On her last night in Cambridge, Tara bolted from a formal dinner in the university’s great hall. She had come to believe that at some level — having to do with class and status and expressed in refinement and clothing — she simply didn’t belong there. “Dress us any way you like,” she wrote in her journal, “we are not the same.” Professor Kerry followed her out of the dinner.

He understood that it wasn’t enough for Tara simply to be at Cambridge. If she felt she didn’t belong, she was set up to fail. Students and employees from underrepresented groups need a sense of inclusion and belonging to be fully engaged and productive.
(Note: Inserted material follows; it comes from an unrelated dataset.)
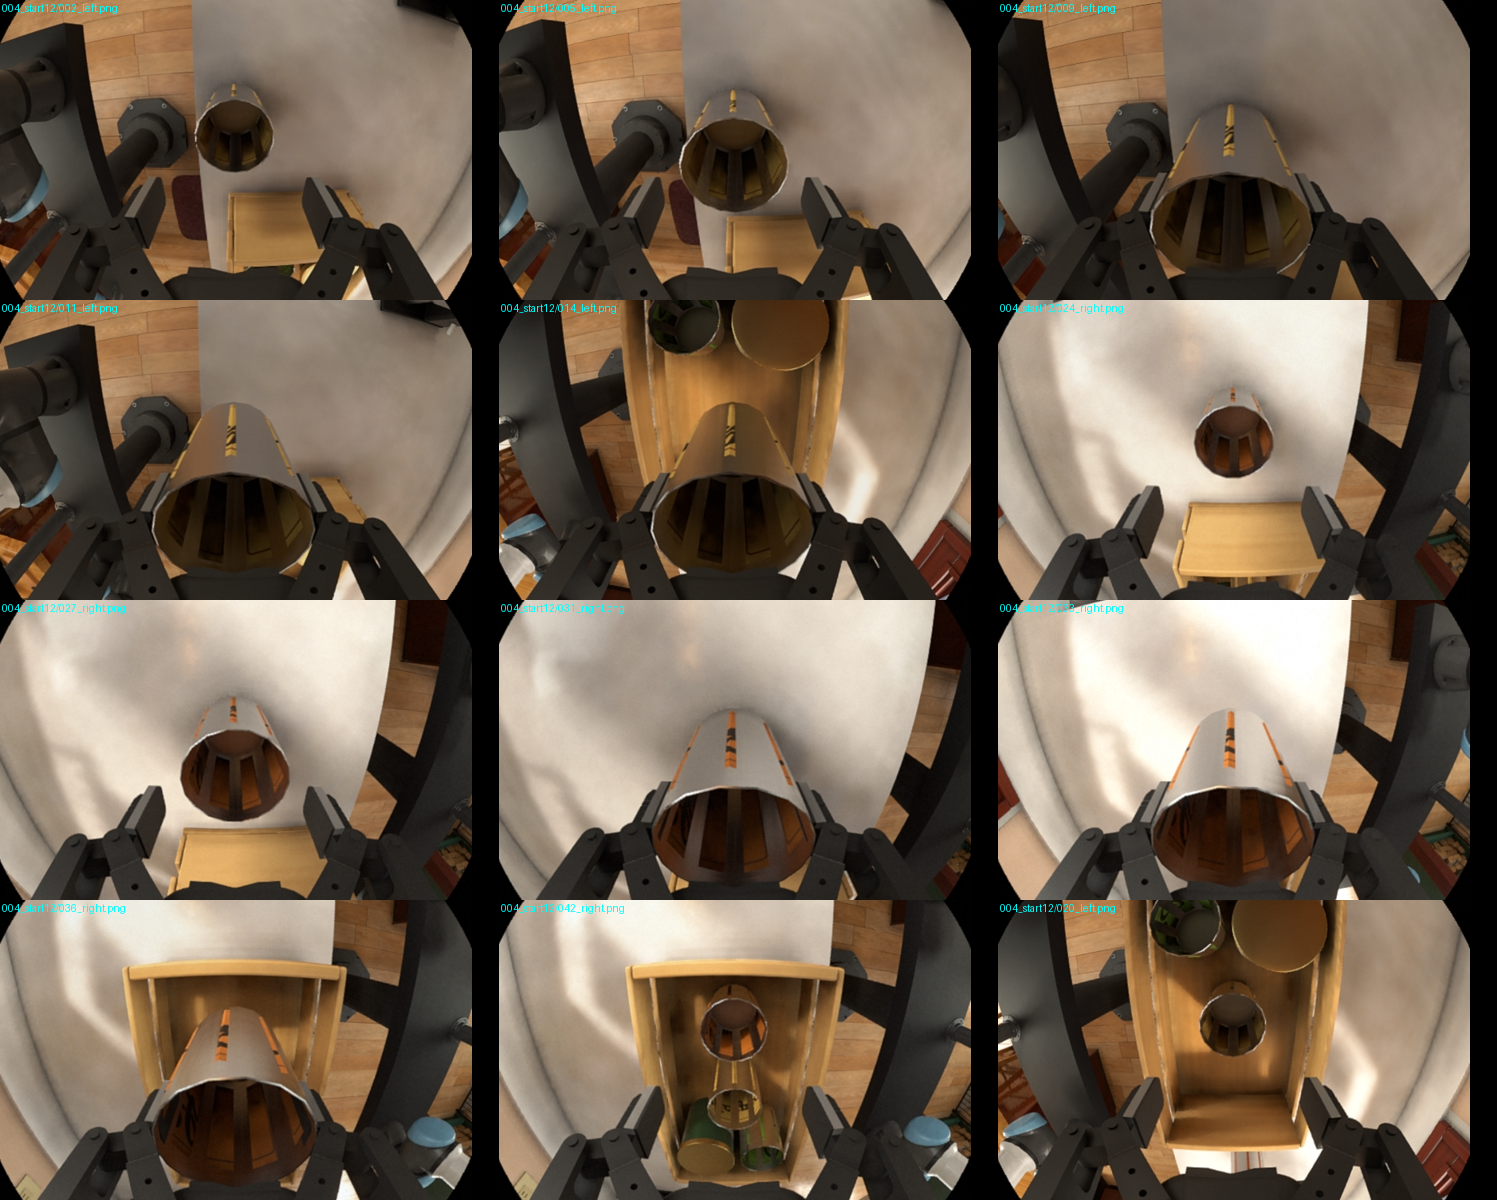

“The most powerful determinant of who you are is inside you,” he told her. “Professor Steinberg says this is Pygmalion. Think of the story, Tara. [Eliza Doolittle] was just a cockney in a nice dress. Until she believed in herself. Then it didn’t matter what she wore.”

The mentorship of Professors Kerry and Steinberg was absolutely critical to Tara’s development and ultimate academic success. Tara later returned to Cambridge and earned a PhD in history.

3. Make it very clear what success looks like

While Professor Steinberg was delighted with Tara’s unconventional background, he didn’t view it as an excuse to relax his demanding standards.

“None of my professors at BYU had examined my writing the way Professor Steinberg did,” Tara writes. “No comma, no period, no adjective or adverb was beneath his interest. . . . A poorly written sentence was a poorly conceived idea, and in his view the grammatical logic was as much in need of correction.”

Tara did not wilt under this scrutiny. She flourished. Two days after she turned in her final essay to Professor Steinberg, he stunned her with his reaction. “I have been teaching in Cambridge for 30 years,” he told her. “And this is one of the best essays I’ve read.”

An unschooled girl who spent her childhood scrambling around her father’s junkyard in rural Idaho, Tara very much needed the extra mentoring and nurturing she got after arriving on campus. She needed the chance to shine, but she also needed to know in clear terms what success looked like.

For recruiters and hiring managers, Educated is a pointed study of the steps needed to find and develop nontraditional talent, to set up people from unconventional backgrounds to feel like they belong and can ultimately succeed in a new setting. It’s also a testament to the power of potential.